Le projet de loi tend à confirmer et à élargir cette possibilité à laquelle la pratique a donné une extension remarquable, puisque l'on voit assez couramment aux informations télévisées des procureurs tenir des conférences de presse de façon formelle ou informelle afin de divulguer des informations sur les affaires en cours.

Or cette pratique n'est pas sans inconvénient dans la mesure où elle :

- déroge au principe du secret de l'instruction sans garantir de façon évidente celui de la présomption d'innocence (manié sans précaution, l'instrument des communiqués peut aboutir à bafouer cette présomption ; utilisé pour démentir des informations inexactes, il permettra de cerner a contrario les charges retenues par les magistrats instructeurs) ;

- tend à faire circuler une information unilatérale, alors que le principe du contradictoire est la caractéristique majeure de la procédure judiciaire ;

- n'est pas insusceptible de multiplier les occasions de diffamation par voie de presse tout en faisant obstacle à la sanction de ce délit, la bonne foi des organes de presse étant nécessairement impliquée par l'origine judiciaire des informations publiées ;

- semble largement destinée à permettre à l'institution judiciaire de répondre aux critiques formulées par la presse sur la conduite des instructions pénales, bien qu'il n'entre pas à l'évidence dans les missions de la justice d'améliorer sa communication ou de participer à des polémiques médiatiques.

Encadrée par la loi et maniée avec la prudence scrupuleuse que l'on est en droit d'attendre des magistrats du parquet, la pratique des communiqués du parquet peut cependant concourir à l'information du public dans le respect de la présomption d'innocence.
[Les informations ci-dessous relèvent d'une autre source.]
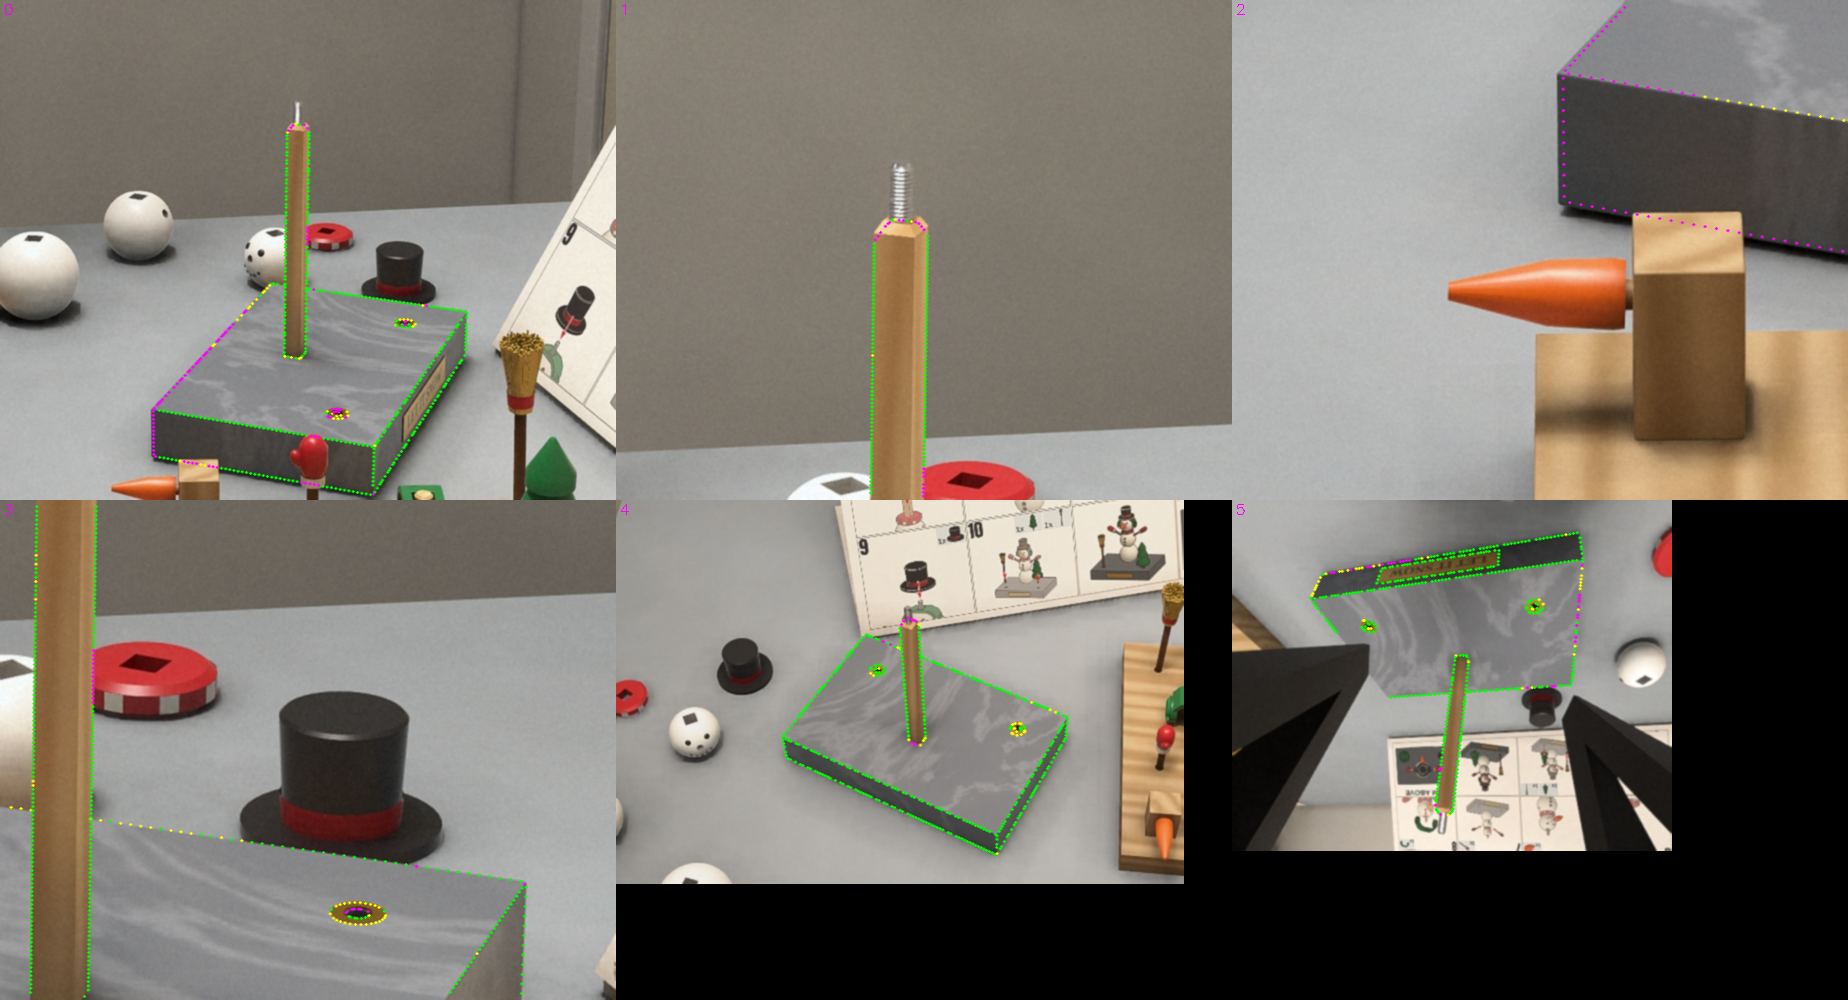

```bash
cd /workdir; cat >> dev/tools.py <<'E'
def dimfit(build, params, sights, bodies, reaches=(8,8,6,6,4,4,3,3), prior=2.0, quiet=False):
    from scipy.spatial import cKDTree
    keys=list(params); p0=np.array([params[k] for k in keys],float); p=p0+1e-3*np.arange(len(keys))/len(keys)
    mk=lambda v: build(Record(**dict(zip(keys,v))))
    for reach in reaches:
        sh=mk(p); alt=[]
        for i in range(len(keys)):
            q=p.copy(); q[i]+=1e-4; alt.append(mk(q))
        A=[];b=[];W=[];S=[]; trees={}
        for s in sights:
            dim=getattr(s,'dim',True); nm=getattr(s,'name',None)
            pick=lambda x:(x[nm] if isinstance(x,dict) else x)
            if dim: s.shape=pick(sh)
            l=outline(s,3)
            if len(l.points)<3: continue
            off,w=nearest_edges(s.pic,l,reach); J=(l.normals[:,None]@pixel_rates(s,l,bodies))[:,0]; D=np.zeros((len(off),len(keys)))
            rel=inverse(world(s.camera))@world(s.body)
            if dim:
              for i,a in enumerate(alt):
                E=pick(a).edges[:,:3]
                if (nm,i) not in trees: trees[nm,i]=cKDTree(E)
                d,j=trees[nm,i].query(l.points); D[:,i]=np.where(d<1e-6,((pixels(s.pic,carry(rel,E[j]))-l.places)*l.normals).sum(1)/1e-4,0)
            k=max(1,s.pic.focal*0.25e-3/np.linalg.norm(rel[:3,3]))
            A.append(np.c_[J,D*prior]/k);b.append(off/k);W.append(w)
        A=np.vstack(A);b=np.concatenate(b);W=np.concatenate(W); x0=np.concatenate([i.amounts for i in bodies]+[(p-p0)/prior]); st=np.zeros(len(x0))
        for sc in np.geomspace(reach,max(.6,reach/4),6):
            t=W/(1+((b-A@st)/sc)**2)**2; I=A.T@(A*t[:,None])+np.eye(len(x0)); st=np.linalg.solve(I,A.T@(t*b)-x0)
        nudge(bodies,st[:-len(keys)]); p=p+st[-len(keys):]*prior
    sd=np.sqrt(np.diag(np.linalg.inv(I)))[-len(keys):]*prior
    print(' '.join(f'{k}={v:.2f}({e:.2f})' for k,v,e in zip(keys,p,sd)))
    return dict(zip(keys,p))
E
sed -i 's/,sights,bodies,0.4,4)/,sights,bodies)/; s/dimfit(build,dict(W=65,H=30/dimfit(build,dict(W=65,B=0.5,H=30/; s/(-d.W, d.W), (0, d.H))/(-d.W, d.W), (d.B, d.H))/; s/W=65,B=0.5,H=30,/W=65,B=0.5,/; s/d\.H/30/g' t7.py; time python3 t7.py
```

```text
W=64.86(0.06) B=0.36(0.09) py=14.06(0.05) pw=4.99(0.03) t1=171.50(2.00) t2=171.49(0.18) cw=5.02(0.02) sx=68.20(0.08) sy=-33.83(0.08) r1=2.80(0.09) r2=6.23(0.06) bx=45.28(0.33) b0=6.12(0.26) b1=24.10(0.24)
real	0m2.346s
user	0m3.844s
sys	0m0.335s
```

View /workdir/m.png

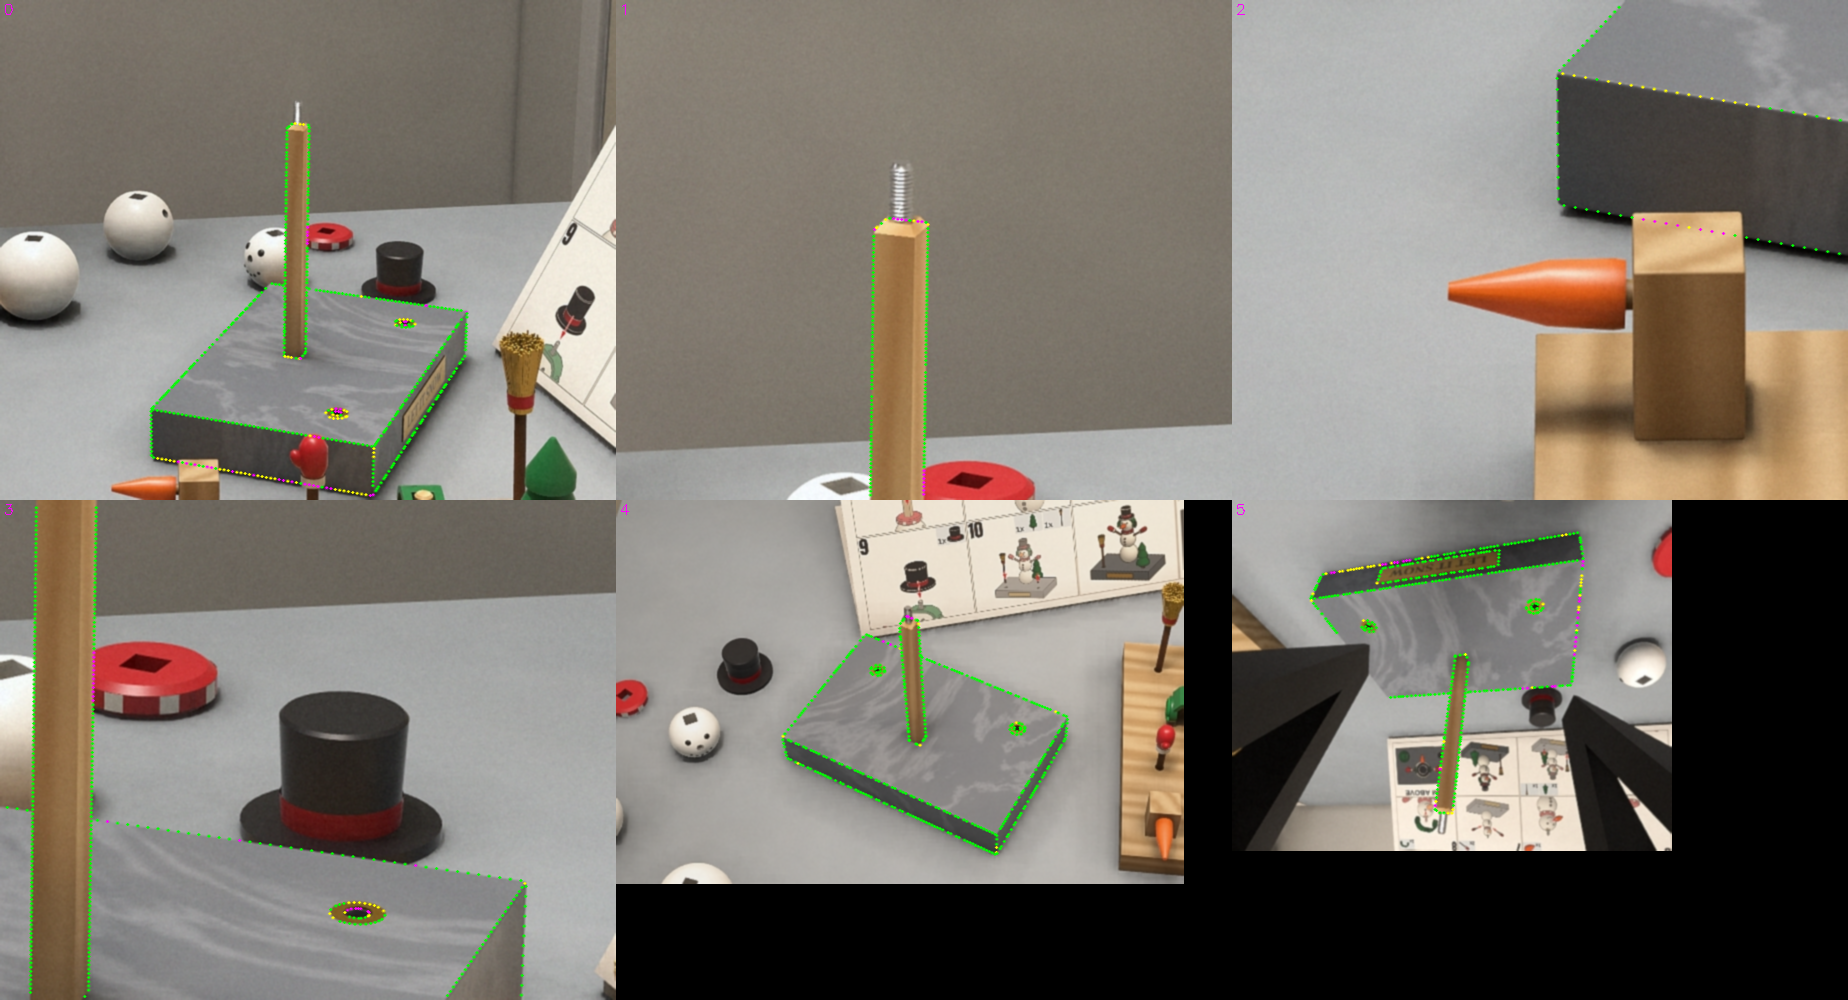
L'article 25 du projet de loi introduit à cet effet dans l'article 11 du code de procédure pénale, qui établit le principe du secret de l'enquête et de l'instruction, un alinéa permettant au procureur de la République d'y déroger assez largement :

- ce magistrat aurait la possibilité d'agir d'office, se transformant proprio motu en défenseur de la présomption d'innocence avant de se muer éventuellement en accusateur ;

- il aurait la possibilité de divulguer des " éléments objectifs tirés de la procédure ". Cette formulation n'apparaît guère restrictive si l'on considère le caractère aléatoire de la notion d'objectivité, spécialement dans une procédure pénale où tout est sujet à interprétation et à contestation ;

- il serait limité dans sa marge de manoeuvre par l'obligation de ne porter aucune appréciation sur le bien-fondé des charges retenues contre la personne mise en cause. On peut cependant observer que le simple énoncé des " éléments objectifs " ou considérés comme tels peut assez facilement valoir appréciation du bien-fondé des charges retenues ;

- il ne serait tenu par aucune définition législative des objectifs de son intervention, celle-ci pouvant dès lors être indifféremment inspirée par le souci de rectifier des informations inexactes, d'informer les médias, de défendre l'action de l'institution judiciaire...

· La publicité de la décision de placement en détention provisoire

Le II de l'article 25 du projet de loi autorise la personne majeure ou son avocat à demander que le débat contradictoire précédant la mise en détention provisoire ait lieu en audience publique.

Le fait que cette mesure de publicité soit possible à la demande de l'intéressé ou de son avocat apparaît comme une sérieuse protection de la présomption d'innocence.

· L'action en insertion forcée à la suite d'une décision de non-lieu

Les III et VI de l'article 25 complètent les articles 177-1 et 212-1 du code de procédure pénale.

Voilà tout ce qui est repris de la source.